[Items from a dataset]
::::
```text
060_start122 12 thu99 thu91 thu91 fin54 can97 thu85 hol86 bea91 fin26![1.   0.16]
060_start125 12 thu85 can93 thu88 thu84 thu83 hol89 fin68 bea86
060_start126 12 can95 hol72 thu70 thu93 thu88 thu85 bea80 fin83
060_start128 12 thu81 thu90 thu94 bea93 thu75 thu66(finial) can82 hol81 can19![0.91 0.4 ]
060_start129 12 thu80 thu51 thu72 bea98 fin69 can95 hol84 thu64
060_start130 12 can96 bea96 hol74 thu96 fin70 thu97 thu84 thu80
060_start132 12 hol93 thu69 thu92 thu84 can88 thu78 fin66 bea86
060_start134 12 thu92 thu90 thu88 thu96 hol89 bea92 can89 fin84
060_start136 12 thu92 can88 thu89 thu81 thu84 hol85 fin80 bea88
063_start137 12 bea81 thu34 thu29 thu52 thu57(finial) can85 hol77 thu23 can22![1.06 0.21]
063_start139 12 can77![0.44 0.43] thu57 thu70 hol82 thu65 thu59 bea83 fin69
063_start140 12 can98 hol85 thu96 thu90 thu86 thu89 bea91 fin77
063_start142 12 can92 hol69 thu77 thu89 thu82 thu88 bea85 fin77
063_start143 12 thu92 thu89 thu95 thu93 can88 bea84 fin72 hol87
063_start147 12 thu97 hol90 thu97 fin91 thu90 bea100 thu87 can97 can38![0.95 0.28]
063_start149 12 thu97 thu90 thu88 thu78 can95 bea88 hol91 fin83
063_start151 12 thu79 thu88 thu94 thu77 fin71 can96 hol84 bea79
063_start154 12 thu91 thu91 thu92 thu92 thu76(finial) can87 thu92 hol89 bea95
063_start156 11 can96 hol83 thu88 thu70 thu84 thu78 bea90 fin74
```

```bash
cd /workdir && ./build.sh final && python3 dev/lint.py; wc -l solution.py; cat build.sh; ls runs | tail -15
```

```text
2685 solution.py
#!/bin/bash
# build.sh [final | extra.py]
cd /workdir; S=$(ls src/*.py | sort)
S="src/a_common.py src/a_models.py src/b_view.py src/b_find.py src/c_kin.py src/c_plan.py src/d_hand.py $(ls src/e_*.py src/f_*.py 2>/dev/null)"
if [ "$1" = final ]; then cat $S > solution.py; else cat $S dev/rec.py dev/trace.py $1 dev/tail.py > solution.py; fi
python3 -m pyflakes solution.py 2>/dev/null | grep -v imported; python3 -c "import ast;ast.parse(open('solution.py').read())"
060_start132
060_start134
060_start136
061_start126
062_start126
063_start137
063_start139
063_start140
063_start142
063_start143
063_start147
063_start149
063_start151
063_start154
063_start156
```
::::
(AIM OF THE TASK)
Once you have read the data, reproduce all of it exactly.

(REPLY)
```text
060_start122 12 thu99 thu91 thu91 fin54 can97 thu85 hol86 bea91 fin26![1.   0.16]
060_start125 12 thu85 can93 thu88 thu84 thu83 hol89 fin68 bea86
060_start126 12 can95 hol72 thu70 thu93 thu88 thu85 bea80 fin83
060_start128 12 thu81 thu90 thu94 bea93 thu75 thu66(finial) can82 hol81 can19![0.91 0.4 ]
060_start129 12 thu80 thu51 thu72 bea98 fin69 can95 hol84 thu64
060_start130 12 can96 bea96 hol74 thu96 fin70 thu97 thu84 thu80
060_start132 12 hol93 thu69 thu92 thu84 can88 thu78 fin66 bea86
060_start134 12 thu92 thu90 thu88 thu96 hol89 bea92 can89 fin84
060_start136 12 thu92 can88 thu89 thu81 thu84 hol85 fin80 bea88
063_start137 12 bea81 thu34 thu29 thu52 thu57(finial) can85 hol77 thu23 can22![1.06 0.21]
063_start139 12 can77![0.44 0.43] thu57 thu70 hol82 thu65 thu59 bea83 fin69
063_start140 12 can98 hol85 thu96 thu90 thu86 thu89 bea91 fin77
063_start142 12 can92 hol69 thu77 thu89 thu82 thu88 bea85 fin77
063_start143 12 thu92 thu89 thu95 thu93 can88 bea84 fin72 hol87
063_start147 12 thu97 hol90 thu97 fin91 thu90 bea100 thu87 can97 can38![0.95 0.28]
063_start149 12 thu97 thu90 thu88 thu78 can95 bea88 hol91 fin83
063_start151 12 thu79 thu88 thu94 thu77 fin71 can96 hol84 bea79
063_start154 12 thu91 thu91 thu92 thu92 thu76(finial) can87 thu92 hol89 bea95
063_start156 11 can96 hol83 thu88 thu70 thu84 thu78 bea90 fin74
```

```bash
cd /workdir && ./build.sh final && python3 dev/lint.py; wc -l solution.py; cat build.sh; ls runs | tail -15
```

```text
2685 solution.py
#!/bin/bash
# build.sh [final | extra.py]
cd /workdir; S=$(ls src/*.py | sort)
S="src/a_common.py src/a_models.py src/b_view.py src/b_find.py src/c_kin.py src/c_plan.py src/d_hand.py $(ls src/e_*.py src/f_*.py 2>/dev/null)"
if [ "$1" = final ]; then cat $S > solution.py; else cat $S dev/rec.py dev/trace.py $1 dev/tail.py > solution.py; fi
python3 -m pyflakes solution.py 2>/dev/null | grep -v imported; python3 -c "import ast;ast.parse(open('solution.py').read())"
060_start132
060_start134
060_start136
061_start126
062_start126
063_start137
063_start139
063_start140
063_start142
063_start143
063_start147
063_start149
063_start151
063_start154
063_start156
```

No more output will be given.